Я и сам могу быть усидчивым, но все же частенько после встречи с ней убеждал себя работать еще упорнее и настойчивее. Даже на ночь глядя стал заниматься. А бывали случаи, что и заполночь засиживался. Хозяйка
глухая, никому я не мешал, вот меня самого иногда беспокоили. Кто бы это мог быть? Пару раз случалось, что кто-то, услышав мою игру, стучал с улицы в окошко, конечно, в шутку, я выглядывал, но улица была пуста, разве что в самом конце, на углу мелькала какая-то тень. А случалось, что я целыми часами просиживал просто так. Не хотелось заниматься, и все тут. Возьму, бывало, в руки валторну, дуну два-три раза — плохо — и кладу инструмент на место. Ну а на фортепьяно, то бишь на столе, настоящего ведь у меня не было, играл я, если бывал сильно зод. Да и не слишком усердствовал, боялся, что хозяйка станет отчитывать в один прекрасный день за разломанный стол.

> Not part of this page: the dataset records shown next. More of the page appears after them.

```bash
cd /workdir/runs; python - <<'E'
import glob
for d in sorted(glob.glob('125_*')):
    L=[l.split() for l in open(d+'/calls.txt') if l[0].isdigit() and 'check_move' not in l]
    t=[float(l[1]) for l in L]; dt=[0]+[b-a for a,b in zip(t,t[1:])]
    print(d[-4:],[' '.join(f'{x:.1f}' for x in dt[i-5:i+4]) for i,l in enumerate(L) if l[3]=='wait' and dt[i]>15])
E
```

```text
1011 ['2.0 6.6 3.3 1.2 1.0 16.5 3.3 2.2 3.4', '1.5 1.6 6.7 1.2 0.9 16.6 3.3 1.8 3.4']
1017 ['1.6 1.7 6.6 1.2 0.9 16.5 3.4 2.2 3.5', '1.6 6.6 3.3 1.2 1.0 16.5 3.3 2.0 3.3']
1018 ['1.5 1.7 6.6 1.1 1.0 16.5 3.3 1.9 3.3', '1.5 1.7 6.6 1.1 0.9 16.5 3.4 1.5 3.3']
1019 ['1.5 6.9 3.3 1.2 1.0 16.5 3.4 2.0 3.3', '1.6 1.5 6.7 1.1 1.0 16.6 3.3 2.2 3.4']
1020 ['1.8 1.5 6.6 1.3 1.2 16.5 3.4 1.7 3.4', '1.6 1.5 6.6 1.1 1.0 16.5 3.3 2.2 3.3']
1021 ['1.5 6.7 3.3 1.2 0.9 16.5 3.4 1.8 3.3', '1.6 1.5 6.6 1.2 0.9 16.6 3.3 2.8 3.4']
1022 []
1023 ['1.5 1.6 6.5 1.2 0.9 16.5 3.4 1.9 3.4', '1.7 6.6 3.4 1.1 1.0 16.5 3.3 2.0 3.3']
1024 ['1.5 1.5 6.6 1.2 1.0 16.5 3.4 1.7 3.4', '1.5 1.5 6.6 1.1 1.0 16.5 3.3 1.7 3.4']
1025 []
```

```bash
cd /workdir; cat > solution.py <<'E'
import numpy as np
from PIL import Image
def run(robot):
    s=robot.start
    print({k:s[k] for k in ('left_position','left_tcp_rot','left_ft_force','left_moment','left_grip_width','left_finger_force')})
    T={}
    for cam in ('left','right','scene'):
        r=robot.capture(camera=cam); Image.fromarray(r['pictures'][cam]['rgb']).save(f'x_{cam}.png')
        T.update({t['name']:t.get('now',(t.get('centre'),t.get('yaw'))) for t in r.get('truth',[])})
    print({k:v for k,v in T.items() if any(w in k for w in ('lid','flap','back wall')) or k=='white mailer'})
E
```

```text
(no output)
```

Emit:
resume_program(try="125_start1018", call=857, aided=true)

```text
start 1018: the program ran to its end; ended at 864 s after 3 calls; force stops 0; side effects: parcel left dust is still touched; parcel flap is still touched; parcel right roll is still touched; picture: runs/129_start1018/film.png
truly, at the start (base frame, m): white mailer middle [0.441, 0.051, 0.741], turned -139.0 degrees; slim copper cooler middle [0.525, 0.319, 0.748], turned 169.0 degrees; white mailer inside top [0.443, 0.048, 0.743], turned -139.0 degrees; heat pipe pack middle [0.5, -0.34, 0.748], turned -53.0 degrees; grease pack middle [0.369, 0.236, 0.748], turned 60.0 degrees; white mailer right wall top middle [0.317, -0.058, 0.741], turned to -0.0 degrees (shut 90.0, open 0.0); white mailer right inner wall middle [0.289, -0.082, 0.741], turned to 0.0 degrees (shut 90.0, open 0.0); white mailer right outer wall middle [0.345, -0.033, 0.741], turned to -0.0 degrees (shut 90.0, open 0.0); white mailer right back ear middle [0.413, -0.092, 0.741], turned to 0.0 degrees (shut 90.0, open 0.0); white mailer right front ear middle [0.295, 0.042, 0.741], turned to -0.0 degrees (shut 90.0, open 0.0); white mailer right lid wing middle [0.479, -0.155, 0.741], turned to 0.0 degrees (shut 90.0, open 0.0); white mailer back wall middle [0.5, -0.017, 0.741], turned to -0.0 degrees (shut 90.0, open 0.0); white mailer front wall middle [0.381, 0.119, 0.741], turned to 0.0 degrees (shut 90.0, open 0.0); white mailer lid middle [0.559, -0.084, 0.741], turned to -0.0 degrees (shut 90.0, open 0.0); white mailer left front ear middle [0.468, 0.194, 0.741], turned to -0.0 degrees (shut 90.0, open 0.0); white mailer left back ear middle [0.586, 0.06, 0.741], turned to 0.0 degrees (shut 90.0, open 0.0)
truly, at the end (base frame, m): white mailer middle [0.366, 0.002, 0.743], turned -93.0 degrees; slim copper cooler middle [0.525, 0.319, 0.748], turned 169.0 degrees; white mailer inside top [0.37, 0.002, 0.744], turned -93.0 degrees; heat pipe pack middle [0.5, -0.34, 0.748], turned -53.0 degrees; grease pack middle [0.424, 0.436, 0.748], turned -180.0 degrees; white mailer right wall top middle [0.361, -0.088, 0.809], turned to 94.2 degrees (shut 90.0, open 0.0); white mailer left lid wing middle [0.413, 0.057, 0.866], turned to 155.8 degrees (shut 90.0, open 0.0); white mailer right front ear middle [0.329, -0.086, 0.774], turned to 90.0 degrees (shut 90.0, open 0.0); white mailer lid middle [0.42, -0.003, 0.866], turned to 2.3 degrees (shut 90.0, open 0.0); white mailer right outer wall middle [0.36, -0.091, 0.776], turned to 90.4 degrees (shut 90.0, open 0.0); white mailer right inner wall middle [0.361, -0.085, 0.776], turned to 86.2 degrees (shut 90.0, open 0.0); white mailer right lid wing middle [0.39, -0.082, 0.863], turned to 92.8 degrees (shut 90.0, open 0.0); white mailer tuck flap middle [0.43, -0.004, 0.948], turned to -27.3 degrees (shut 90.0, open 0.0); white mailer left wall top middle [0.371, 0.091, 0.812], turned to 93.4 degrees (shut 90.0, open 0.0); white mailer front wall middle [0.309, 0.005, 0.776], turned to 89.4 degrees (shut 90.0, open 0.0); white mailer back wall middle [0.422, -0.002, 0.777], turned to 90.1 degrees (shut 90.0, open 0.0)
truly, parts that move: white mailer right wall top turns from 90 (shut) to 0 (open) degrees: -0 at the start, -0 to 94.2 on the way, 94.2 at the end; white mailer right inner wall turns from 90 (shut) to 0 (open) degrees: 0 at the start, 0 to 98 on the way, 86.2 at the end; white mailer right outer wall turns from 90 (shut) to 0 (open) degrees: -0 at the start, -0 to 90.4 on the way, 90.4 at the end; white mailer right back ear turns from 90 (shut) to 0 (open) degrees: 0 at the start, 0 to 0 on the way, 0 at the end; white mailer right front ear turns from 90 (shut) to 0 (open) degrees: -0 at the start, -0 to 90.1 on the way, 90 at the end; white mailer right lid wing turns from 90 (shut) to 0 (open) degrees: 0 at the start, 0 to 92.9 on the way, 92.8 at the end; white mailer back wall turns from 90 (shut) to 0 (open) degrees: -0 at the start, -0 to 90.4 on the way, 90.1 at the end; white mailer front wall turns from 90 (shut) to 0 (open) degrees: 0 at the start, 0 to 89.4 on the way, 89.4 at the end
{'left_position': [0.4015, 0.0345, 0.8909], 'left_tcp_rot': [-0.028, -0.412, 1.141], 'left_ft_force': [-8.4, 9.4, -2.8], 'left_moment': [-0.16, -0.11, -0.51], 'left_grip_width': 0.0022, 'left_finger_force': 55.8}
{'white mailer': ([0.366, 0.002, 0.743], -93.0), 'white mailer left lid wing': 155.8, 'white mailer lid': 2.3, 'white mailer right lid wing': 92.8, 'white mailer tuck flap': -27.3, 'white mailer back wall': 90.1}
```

Вот если бы в костеле разрешили заниматься! Только ведь священнослужители, они такие: хотят музыку слушать тогда, когда им, то есть костелу это нужно. А на критику горазды! Всякий мог позволить себе замечание. Некоторые даже во время службы. Причем, как правило, именно тогда, когда я не так уж и плохо играл, то есть мне казалось, что играю я лучше обычного. Но никто этого не замечал. Почему-то им и в голову прийти не могло, что научиться играть можно только тогда, когда много занимаешься, при этом надо иметь где и на чем заниматься, и работать приходится ой-ой-ой сколько.
А у меня казенная валторна, хлам да и только, фортепьяно вообще нет, тут занимайся не занимайся пани учительница все равно не похвалит. Что ей, теперь не хватает бородавок моих, что ли?